Jen Pollock Michel wrote “20 Prayers to Pray During This Pandemic” for Christianity Today in March, while being quarantined for two weeks at her home in Toronto, Ontario.

“I felt powerless in the first weeks of the pandemic,” she said. “All of a sudden we’re all at home. It was a moment of testing. It’s easy to face doubts and wonder if prayer goes any further than the ceiling.”

The piece came after friends in a WhatsApp group began sharing prayer requests in the chat.

“I thought, ‘I’m a writer. I could share these,’” she said.

The article was in Google’s top search results for “prayers for coronavirus” or variations of that phrase for months. Through July, it’s been read by 850,000 people and has been published in eight languages including Spanish, Portuguese, French, Traditional and Simplified Chinese, Korean, Italian, and Indonesian.

Churches from diverse theological backgrounds have reposted the article on their websites including St. Louis de Montfort Parish, a Roman Catholic parish in California, Life Fellowship Church, a non-denominational church in Texas, and the Village Presbyterian Church in Illinois, to name a few.

“Efharisto (Greek)/thank you for seeking Divine intervention as a source of hope in COVID fallout relief!” wrote one Greek Orthodox Church reader. “May our mighty God grant us all His mercy!”

CT Senior Associate Editor Andrea Palpant Dilley said, “In this piece, Jen Pollock Michel gives us words to pray with and also categories of people to pray for—let's pray for doctors and nurses, let's pray for missionaries, let's pray for the homeless.

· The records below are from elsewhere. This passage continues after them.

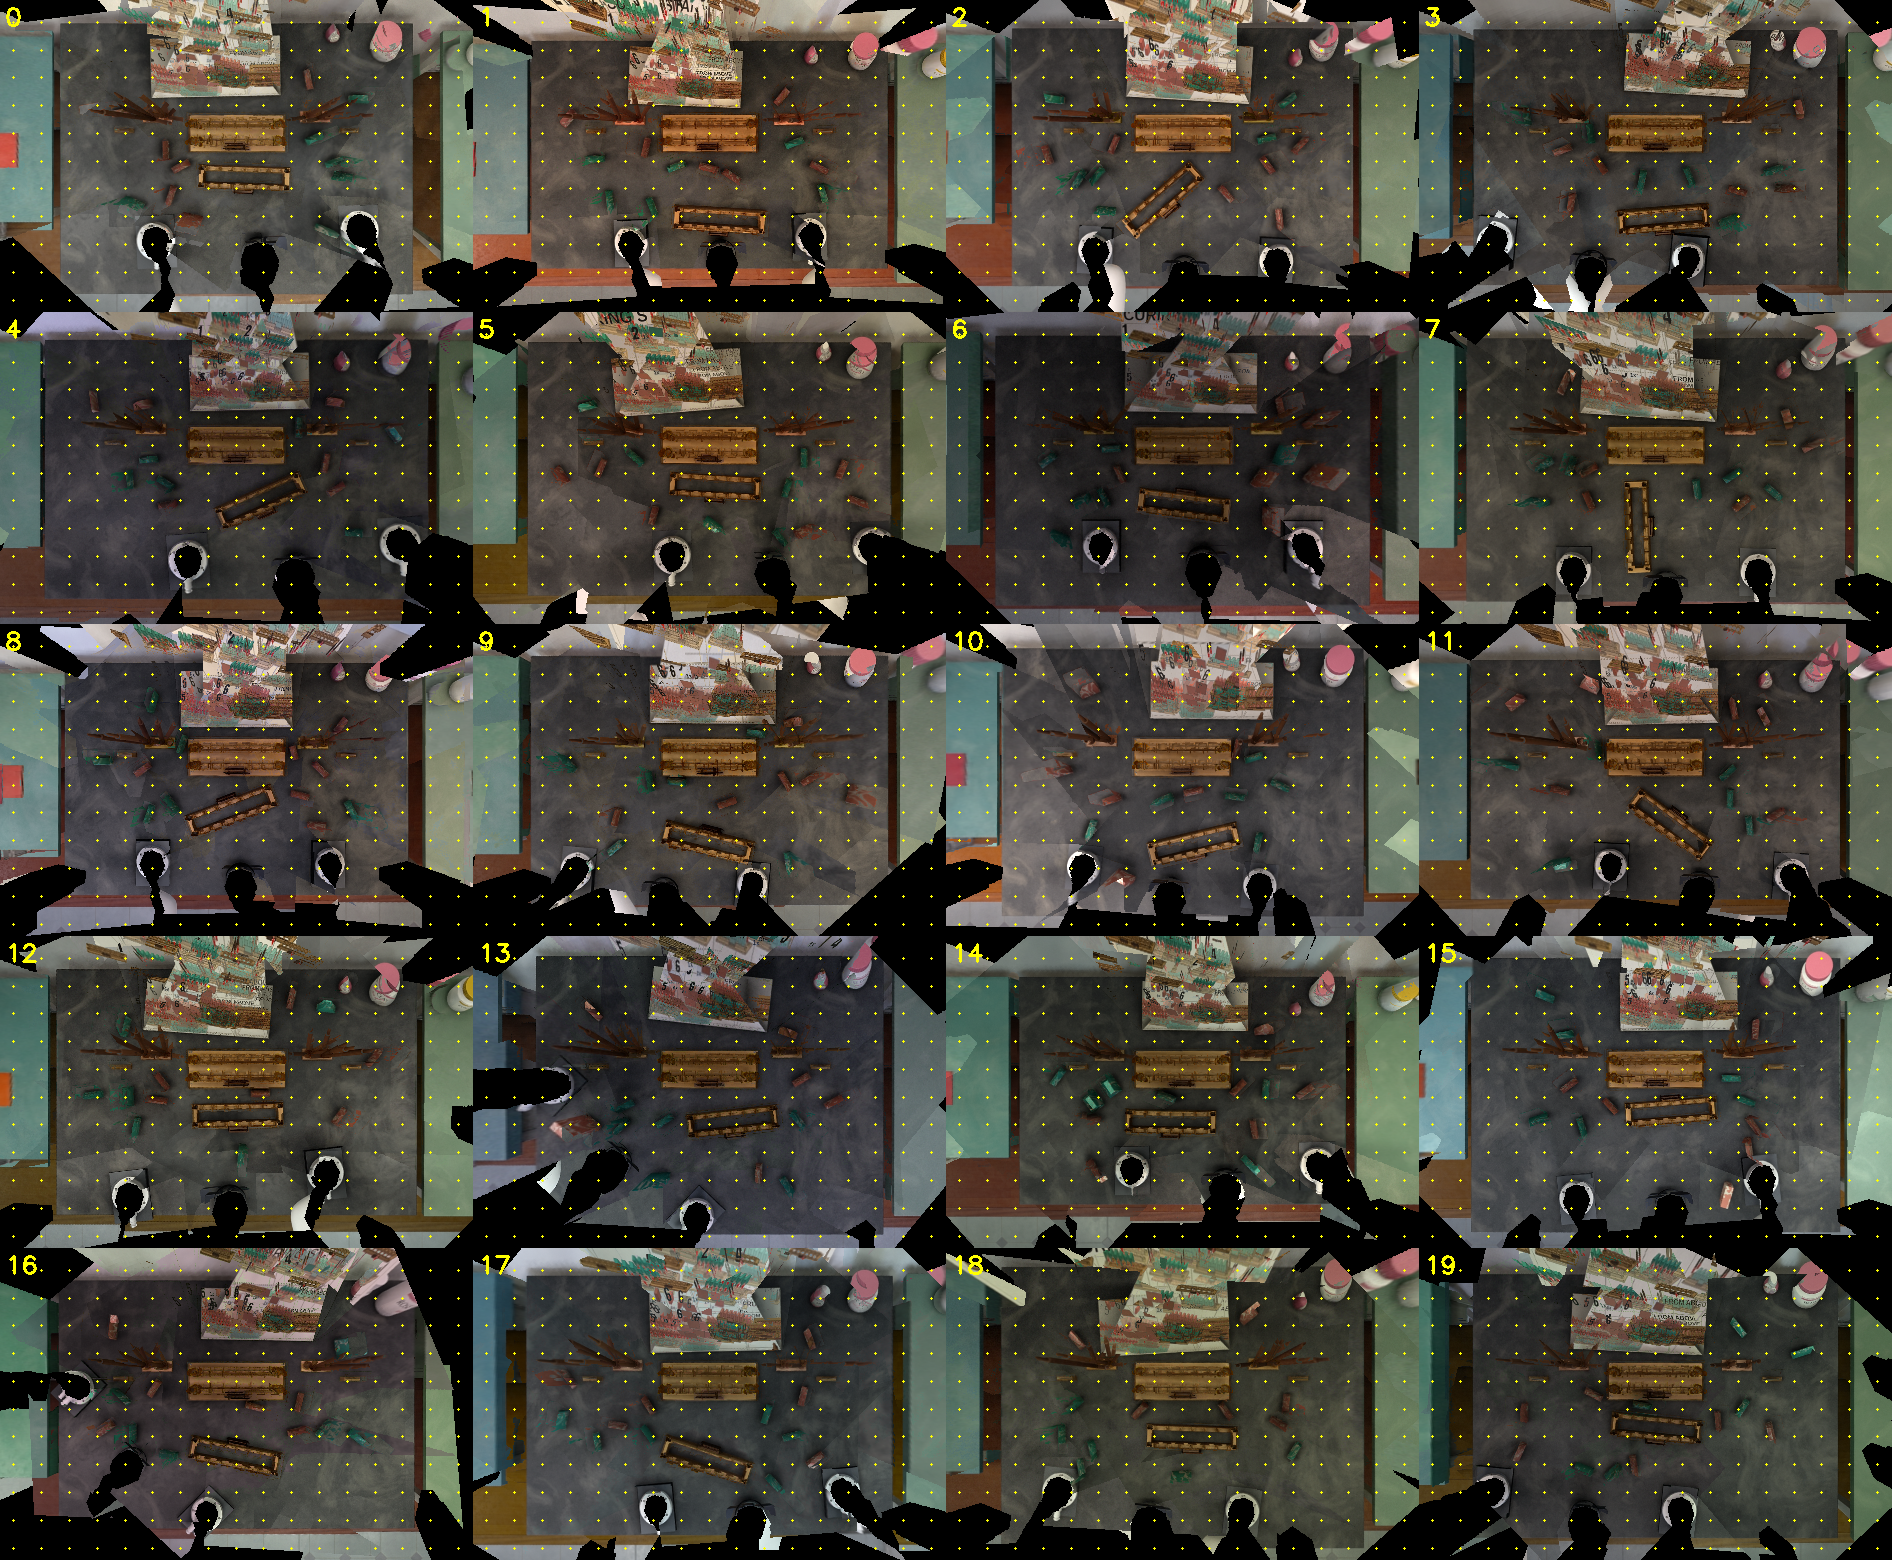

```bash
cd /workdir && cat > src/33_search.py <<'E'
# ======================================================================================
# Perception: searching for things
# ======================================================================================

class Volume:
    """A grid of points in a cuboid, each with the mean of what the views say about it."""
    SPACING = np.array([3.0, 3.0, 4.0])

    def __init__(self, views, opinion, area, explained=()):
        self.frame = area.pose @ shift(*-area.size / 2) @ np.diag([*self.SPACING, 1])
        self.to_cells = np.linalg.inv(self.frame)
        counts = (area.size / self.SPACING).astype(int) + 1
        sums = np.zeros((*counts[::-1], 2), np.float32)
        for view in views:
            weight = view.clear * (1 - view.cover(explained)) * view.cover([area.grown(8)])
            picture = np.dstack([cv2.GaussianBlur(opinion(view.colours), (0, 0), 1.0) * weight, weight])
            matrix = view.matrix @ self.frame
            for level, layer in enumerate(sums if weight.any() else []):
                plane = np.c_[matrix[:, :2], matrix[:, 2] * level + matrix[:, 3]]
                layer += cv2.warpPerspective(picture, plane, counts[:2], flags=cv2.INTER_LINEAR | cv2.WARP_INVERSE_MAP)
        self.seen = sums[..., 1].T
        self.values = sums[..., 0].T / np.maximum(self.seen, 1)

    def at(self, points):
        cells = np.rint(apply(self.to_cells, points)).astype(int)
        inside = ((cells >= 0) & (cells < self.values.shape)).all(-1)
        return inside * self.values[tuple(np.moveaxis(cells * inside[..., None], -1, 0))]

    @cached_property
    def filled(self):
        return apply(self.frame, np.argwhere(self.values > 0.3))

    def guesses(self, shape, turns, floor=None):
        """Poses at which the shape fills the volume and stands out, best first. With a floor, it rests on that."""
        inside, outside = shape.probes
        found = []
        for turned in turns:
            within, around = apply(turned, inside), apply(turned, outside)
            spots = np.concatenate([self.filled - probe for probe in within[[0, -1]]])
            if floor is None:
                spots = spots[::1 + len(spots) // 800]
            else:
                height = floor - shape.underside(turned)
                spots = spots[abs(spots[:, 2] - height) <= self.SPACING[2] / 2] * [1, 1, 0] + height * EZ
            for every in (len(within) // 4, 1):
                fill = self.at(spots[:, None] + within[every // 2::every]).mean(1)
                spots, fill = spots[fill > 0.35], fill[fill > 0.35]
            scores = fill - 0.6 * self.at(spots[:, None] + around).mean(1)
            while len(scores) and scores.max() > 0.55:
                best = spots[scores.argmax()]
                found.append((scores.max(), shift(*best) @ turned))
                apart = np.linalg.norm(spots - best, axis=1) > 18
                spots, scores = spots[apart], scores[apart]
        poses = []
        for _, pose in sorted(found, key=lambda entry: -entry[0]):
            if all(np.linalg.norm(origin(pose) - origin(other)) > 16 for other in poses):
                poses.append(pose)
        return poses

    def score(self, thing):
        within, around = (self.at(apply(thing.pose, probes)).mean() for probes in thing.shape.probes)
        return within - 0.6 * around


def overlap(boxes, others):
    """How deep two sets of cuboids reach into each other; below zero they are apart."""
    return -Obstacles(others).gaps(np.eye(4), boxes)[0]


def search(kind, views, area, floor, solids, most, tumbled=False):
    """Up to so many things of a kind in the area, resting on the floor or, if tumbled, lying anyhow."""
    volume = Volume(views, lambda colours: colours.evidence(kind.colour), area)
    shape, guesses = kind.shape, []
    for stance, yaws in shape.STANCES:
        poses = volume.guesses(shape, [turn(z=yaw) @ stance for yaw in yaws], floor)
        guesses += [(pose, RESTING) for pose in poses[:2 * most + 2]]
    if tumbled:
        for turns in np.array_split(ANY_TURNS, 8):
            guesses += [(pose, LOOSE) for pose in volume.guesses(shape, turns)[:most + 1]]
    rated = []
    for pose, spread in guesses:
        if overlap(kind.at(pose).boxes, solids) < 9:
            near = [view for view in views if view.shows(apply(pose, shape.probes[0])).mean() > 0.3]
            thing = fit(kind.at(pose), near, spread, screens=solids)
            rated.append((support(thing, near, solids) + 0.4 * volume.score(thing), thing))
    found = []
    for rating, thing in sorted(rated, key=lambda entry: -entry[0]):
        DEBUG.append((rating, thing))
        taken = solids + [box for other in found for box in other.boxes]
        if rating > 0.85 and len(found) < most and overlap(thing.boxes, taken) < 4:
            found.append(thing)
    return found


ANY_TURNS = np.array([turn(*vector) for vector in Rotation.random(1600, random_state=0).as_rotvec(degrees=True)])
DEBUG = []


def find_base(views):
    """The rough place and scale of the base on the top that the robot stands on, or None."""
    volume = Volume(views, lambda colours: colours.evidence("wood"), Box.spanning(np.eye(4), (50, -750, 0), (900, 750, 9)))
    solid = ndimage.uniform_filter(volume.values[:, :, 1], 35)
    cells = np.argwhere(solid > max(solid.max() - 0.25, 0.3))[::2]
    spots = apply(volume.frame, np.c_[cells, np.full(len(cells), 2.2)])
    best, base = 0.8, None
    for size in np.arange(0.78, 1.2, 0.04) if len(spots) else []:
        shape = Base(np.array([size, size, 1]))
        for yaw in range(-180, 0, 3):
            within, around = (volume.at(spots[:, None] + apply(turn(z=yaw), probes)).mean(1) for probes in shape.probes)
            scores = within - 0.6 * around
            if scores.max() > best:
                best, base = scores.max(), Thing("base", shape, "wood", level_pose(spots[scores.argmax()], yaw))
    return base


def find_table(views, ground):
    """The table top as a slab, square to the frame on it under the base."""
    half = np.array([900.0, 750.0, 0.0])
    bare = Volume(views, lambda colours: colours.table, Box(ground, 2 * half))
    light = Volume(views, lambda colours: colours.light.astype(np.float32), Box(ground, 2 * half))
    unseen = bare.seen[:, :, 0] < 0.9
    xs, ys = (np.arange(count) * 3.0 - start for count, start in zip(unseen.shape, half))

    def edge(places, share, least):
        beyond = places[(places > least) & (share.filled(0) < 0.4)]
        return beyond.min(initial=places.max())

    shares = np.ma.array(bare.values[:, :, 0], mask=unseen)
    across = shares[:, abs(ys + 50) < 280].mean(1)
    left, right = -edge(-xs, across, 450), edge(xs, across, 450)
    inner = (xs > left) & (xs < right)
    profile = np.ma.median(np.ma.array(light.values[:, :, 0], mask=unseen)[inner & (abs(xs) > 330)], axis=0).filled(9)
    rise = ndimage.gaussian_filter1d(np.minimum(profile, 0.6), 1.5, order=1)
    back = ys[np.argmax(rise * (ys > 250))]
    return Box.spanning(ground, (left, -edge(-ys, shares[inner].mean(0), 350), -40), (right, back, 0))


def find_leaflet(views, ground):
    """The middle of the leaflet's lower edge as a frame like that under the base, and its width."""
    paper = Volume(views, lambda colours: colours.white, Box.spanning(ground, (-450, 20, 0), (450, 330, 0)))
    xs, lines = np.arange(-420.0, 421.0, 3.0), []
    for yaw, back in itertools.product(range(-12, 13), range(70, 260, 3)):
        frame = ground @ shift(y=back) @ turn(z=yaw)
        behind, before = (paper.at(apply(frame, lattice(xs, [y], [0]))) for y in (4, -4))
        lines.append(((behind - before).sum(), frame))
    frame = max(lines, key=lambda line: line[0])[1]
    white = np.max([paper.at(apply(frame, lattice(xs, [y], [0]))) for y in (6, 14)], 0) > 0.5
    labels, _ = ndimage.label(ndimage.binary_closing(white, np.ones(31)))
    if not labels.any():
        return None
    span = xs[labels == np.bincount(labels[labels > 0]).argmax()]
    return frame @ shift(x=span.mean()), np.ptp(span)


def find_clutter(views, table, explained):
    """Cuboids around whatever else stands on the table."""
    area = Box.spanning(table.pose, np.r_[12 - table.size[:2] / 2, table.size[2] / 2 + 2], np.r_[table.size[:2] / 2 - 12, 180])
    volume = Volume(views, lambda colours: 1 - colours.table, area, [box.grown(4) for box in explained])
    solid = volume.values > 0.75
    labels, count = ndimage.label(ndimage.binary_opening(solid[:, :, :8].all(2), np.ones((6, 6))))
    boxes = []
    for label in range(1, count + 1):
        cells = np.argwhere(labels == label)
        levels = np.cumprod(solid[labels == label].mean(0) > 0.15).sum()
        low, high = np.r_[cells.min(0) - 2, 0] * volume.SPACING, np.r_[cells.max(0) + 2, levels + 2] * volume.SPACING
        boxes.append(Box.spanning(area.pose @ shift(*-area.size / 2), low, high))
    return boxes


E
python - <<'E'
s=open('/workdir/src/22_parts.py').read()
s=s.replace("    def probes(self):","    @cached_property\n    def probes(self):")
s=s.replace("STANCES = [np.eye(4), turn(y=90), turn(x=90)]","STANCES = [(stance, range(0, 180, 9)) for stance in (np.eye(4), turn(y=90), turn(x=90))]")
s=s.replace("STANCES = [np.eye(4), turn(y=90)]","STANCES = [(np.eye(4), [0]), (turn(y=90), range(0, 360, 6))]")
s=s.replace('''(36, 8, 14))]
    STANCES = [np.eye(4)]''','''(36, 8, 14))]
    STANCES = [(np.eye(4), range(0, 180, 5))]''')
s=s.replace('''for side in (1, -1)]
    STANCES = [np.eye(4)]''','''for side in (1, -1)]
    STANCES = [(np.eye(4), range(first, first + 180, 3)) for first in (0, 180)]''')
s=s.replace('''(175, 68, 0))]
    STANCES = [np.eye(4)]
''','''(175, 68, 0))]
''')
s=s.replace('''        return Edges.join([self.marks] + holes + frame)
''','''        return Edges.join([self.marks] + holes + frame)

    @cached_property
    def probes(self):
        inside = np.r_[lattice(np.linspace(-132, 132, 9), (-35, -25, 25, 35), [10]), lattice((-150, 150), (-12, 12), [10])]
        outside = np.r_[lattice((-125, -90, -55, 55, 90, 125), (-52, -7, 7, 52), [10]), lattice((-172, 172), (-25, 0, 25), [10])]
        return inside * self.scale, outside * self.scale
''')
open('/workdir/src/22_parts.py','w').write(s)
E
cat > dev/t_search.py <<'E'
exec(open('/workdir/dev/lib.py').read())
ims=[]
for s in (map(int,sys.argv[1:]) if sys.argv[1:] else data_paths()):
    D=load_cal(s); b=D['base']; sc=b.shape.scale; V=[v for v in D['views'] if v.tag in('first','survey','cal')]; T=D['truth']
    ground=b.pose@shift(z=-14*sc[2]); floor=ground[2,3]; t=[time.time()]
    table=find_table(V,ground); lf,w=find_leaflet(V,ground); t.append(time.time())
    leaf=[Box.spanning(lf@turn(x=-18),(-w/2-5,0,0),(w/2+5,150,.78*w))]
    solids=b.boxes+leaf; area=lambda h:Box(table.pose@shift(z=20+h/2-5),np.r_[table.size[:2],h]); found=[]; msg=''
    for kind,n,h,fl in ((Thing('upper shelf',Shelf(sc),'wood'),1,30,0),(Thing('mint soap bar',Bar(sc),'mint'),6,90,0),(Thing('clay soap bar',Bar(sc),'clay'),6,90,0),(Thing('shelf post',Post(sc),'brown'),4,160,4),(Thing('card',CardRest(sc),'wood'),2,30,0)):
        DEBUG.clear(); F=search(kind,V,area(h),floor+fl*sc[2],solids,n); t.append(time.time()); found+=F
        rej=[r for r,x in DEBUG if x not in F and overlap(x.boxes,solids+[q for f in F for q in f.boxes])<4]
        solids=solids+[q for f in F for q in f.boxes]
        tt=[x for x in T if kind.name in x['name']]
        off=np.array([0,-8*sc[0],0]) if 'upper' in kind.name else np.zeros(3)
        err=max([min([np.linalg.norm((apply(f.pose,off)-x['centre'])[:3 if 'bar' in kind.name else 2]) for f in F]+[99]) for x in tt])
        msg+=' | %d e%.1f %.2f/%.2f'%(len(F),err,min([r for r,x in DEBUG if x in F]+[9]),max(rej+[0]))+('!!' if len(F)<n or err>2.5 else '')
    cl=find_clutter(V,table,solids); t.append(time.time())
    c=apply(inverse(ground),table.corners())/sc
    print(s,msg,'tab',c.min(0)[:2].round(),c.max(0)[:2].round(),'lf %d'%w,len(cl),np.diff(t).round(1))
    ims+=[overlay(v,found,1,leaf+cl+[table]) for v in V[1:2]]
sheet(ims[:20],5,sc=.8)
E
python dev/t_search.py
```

In a time of uncertainty and isolation, readers (including me) feel joined together through these prayers.”

After the success of her first piece, Pollock Michel also published “20 More Prayers to Pray as We Approach the Pandemic’s Peak” in April.

“Under normal conditions, there would be meals to make and hospital visits to pay,” she said. “But these are not normal days.”

During the pandemic, Pollock Michel and her family have worshiped with their Presbyterian church online. She doesn’t expect to return before September.

“We have a narrow entrance to our building, a historic 1876 church. It doesn’t allow for distancing. Leadership is going to have to get very creative,” she said.

She started writing for the Hermeneutics blog at CT in 2012. Soon after, she met Katelyn Beaty, CT’s former print managing editor, for breakfast. To this day, Michel says this was an important moment in writing career.

“I wasn’t always a person who read the headlines. Writing for Hermeneutics was a really important part of forming my faith—thinking carefully about how faith would interpret the news of the day,” she said.

Beyond writing articles, Pollock Michel is also the author of Surprised by Paradox: The Promise of "And" in an Either-Or World, which won an Award of Merit for the Beautiful Orthodoxy Book of the Year in 2020, Keeping Place: Reflections on the Meaning of Home, and Teach Us to Want, CT’s 2015 Book of the Year.

“I really believe in the mission of CT. CT covers subjects that are cultural, political, and social—all through a biblical lens,” she said. “Churches don’t always delve into that. You don’t always find a perspective that’s both informed and moderate.”

Pollock Michel’s editors at CT have felt equally blessed by her perspectives.

"Jen puts obvious care and concern into everything she writes. Few Christian writers can match the grace and beauty of her prose,’ said CT Books Editor Matt Reynolds. “It's equally clear, however, that Jen labors over matters of style not to exalt herself as a wordsmith, but to communicate the grace and beauty at the heart of our gospel."

Pollock Michel’s COVID-19 prayer habits are waking up at 5 a.m., writing in her journal at her desk, and reading from a One Year Bible which has passages from the Old Testament, New Testament, Psalms, and Proverbs.

“I’m reminded of the Benedictine practice of stability, this staying put which forces us to be content despite our appetite for change. We like change because it’s easier than dealing with the reality of our lives sometimes. Being home is good. It means contending with reality, not evading it,” she said.

Her and her son memorized a portion of Psalm 119 during the shutdown. She pointed out how the Psalms invite Christians into an honest conversation with God about our emotions and faith.

“On the days I struggled to rally any kind of emotion, I just kept praying the prayers.”

Kelsey Collister is digital marketing associate at Christianity Today.